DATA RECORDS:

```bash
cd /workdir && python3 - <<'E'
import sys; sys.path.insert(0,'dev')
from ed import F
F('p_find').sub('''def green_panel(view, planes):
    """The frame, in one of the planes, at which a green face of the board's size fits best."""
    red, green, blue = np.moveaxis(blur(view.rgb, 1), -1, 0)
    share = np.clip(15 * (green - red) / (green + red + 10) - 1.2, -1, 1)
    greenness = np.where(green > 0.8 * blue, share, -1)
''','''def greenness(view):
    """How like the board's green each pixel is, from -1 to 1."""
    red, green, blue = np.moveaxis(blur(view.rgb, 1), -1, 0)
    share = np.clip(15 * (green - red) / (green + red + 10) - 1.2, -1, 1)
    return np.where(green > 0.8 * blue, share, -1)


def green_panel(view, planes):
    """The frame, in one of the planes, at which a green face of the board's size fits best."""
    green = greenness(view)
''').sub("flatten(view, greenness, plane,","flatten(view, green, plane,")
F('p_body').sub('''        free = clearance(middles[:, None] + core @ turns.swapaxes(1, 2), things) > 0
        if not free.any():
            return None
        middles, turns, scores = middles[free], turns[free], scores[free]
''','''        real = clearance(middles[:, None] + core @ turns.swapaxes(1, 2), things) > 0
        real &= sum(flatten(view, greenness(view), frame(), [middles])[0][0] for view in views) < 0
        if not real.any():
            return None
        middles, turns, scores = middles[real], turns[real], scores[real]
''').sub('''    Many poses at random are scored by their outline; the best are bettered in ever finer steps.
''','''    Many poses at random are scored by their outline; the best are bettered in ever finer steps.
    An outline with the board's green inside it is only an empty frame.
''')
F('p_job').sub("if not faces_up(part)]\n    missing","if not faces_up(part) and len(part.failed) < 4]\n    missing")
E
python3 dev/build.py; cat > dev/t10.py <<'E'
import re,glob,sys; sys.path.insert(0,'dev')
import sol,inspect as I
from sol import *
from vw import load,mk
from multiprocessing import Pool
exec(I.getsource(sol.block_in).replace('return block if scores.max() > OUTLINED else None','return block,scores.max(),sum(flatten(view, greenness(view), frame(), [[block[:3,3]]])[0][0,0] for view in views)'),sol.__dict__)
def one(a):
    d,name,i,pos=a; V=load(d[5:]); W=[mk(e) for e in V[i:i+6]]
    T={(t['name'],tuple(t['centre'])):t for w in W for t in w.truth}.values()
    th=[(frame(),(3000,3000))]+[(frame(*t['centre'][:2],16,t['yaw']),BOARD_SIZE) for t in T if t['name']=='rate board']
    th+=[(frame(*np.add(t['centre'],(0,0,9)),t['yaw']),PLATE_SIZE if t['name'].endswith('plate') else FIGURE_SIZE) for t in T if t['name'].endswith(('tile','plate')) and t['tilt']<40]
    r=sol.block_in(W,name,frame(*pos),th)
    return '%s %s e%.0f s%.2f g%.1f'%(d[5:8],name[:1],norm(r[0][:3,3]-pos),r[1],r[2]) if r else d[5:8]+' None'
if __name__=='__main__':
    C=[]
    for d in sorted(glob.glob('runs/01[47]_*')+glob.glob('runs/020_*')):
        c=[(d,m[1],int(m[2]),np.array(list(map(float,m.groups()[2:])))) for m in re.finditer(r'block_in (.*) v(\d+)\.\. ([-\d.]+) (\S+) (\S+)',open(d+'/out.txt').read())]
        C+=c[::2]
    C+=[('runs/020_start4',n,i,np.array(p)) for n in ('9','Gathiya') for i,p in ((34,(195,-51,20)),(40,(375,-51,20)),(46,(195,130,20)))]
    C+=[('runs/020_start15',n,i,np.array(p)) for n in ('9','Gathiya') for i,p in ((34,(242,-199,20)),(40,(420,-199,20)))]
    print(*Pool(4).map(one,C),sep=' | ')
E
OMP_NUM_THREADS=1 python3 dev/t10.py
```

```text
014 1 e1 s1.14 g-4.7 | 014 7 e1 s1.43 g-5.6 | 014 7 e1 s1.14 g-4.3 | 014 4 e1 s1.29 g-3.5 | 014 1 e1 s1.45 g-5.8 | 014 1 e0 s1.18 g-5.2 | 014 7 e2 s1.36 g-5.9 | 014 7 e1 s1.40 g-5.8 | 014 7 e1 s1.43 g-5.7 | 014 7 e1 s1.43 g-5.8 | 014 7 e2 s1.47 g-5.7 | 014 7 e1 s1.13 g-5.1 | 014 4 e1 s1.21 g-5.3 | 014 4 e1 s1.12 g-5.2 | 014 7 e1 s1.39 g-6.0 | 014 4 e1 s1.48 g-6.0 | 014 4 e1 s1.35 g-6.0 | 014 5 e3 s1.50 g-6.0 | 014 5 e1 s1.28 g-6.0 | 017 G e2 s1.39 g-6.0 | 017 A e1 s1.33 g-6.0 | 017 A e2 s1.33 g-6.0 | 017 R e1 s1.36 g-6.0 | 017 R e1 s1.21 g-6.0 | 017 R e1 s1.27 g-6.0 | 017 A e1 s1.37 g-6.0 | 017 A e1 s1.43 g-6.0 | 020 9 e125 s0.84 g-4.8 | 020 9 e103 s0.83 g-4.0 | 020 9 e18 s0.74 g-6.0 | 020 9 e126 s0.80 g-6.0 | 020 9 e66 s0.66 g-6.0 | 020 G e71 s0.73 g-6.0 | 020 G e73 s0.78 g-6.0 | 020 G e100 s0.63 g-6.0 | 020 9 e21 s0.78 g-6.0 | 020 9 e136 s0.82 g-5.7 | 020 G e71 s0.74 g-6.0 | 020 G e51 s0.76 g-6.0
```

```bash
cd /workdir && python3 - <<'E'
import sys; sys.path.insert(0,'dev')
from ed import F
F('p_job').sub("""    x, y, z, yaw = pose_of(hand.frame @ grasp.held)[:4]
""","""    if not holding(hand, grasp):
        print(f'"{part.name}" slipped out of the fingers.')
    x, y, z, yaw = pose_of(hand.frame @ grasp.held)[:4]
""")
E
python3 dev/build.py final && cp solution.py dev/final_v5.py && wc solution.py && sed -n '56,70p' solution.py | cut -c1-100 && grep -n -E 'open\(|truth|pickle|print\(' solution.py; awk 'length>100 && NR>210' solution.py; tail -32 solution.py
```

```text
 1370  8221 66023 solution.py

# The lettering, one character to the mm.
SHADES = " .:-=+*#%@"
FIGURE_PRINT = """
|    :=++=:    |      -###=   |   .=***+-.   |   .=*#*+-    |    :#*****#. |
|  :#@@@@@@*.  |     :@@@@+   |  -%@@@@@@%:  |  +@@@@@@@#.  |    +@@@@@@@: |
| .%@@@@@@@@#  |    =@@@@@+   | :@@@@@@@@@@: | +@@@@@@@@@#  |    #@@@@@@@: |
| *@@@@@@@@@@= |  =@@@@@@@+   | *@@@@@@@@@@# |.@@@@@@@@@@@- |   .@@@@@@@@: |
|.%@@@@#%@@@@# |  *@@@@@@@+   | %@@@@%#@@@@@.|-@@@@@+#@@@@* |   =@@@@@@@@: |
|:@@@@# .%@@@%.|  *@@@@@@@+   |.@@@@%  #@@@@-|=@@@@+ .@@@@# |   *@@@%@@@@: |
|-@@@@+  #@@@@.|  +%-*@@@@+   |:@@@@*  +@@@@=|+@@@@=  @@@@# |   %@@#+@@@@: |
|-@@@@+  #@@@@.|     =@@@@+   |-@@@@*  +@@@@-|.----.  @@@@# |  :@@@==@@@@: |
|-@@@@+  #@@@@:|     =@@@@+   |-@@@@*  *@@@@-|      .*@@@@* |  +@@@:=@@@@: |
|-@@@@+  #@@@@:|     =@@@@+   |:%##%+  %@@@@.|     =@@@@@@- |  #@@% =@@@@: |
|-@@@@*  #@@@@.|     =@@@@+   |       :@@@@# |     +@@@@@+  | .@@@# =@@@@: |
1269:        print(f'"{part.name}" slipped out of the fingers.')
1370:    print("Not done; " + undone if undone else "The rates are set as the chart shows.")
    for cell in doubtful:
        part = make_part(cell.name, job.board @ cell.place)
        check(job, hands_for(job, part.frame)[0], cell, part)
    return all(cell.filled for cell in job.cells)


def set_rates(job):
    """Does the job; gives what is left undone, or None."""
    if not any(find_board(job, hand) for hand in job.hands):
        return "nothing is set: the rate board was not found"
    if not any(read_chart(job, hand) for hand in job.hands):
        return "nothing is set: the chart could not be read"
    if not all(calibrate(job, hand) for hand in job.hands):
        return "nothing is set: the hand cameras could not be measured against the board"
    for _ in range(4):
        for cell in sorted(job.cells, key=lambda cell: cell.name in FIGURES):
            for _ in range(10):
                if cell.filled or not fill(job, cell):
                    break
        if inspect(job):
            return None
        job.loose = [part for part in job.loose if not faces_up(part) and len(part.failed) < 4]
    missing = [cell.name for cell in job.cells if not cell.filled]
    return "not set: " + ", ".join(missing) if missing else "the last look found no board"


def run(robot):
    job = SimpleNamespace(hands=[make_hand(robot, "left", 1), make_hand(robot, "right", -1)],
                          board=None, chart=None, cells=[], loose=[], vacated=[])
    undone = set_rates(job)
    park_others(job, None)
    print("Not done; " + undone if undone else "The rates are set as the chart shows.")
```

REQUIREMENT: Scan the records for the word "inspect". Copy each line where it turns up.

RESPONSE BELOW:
import sol,inspect as I
        if inspect(job):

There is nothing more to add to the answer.